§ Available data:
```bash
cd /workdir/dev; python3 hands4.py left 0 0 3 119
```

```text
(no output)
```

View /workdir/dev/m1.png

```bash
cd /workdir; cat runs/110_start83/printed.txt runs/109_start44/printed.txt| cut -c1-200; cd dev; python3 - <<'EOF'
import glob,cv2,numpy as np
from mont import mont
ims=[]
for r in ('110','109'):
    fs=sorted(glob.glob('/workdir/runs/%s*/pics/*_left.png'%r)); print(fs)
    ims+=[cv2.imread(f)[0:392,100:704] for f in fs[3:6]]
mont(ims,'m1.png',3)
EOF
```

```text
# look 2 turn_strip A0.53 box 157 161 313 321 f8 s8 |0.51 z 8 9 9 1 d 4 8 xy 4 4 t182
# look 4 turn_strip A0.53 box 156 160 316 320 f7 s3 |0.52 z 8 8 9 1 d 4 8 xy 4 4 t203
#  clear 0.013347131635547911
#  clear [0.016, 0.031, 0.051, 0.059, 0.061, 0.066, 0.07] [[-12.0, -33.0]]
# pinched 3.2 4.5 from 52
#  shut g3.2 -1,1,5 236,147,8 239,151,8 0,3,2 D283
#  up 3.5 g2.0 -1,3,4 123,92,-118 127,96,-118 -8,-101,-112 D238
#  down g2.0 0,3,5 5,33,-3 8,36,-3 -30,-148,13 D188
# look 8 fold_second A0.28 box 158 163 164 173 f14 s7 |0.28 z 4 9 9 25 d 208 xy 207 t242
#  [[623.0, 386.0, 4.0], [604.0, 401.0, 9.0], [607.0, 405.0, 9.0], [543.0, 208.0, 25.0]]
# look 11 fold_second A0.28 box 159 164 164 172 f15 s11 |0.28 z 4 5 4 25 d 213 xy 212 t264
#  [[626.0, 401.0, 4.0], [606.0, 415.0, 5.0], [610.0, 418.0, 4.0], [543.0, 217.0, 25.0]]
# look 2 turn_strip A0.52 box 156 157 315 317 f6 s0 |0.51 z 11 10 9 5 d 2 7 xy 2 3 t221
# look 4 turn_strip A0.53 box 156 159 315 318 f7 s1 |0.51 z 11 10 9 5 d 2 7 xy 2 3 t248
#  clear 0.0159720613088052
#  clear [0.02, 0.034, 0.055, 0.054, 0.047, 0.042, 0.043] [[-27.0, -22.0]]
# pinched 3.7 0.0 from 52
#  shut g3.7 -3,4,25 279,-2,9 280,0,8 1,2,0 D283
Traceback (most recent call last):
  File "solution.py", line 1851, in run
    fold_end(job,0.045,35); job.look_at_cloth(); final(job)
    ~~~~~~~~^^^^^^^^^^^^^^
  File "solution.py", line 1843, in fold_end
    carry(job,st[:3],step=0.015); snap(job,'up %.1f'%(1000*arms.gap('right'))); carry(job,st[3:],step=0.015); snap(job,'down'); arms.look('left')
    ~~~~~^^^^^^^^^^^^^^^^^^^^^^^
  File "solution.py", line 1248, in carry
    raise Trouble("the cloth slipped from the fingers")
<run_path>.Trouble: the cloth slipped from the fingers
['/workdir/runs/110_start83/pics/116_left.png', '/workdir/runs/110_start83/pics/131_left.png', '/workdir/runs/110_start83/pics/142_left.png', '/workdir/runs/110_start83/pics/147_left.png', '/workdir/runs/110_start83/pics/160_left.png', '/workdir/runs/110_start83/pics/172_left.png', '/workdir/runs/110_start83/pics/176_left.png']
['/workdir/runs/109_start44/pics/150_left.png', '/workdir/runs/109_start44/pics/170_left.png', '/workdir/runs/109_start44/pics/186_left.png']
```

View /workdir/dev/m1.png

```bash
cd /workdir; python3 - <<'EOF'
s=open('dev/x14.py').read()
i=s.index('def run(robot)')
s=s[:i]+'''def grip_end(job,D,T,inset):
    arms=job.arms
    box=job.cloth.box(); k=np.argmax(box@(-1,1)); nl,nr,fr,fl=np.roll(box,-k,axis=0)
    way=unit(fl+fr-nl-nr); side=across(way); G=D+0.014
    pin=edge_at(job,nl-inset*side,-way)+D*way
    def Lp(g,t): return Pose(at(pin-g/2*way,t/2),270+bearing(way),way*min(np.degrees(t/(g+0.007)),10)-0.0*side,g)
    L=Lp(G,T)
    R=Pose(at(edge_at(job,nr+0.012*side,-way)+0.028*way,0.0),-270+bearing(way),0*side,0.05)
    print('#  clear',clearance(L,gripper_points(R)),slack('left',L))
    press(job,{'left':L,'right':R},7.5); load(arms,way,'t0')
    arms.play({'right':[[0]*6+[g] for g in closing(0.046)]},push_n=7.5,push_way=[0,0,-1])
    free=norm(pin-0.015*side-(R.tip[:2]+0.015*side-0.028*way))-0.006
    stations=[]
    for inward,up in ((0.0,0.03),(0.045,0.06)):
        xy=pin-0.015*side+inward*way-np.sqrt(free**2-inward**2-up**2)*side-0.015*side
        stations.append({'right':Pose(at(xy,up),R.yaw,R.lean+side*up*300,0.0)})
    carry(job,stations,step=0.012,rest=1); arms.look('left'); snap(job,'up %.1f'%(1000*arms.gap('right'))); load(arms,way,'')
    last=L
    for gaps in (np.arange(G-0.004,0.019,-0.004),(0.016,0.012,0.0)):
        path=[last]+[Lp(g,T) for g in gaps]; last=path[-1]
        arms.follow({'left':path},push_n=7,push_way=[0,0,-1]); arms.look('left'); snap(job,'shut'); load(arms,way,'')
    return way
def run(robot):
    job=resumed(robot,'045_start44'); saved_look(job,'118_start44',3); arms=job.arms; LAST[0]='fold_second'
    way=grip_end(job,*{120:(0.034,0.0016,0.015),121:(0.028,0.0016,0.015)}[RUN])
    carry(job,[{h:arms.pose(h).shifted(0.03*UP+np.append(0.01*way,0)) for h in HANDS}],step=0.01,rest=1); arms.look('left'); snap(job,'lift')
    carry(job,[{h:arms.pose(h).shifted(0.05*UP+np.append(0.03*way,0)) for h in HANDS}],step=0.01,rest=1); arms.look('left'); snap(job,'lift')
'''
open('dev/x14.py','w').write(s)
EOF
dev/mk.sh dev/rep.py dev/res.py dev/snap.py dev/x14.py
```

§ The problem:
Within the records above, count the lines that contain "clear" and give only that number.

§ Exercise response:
5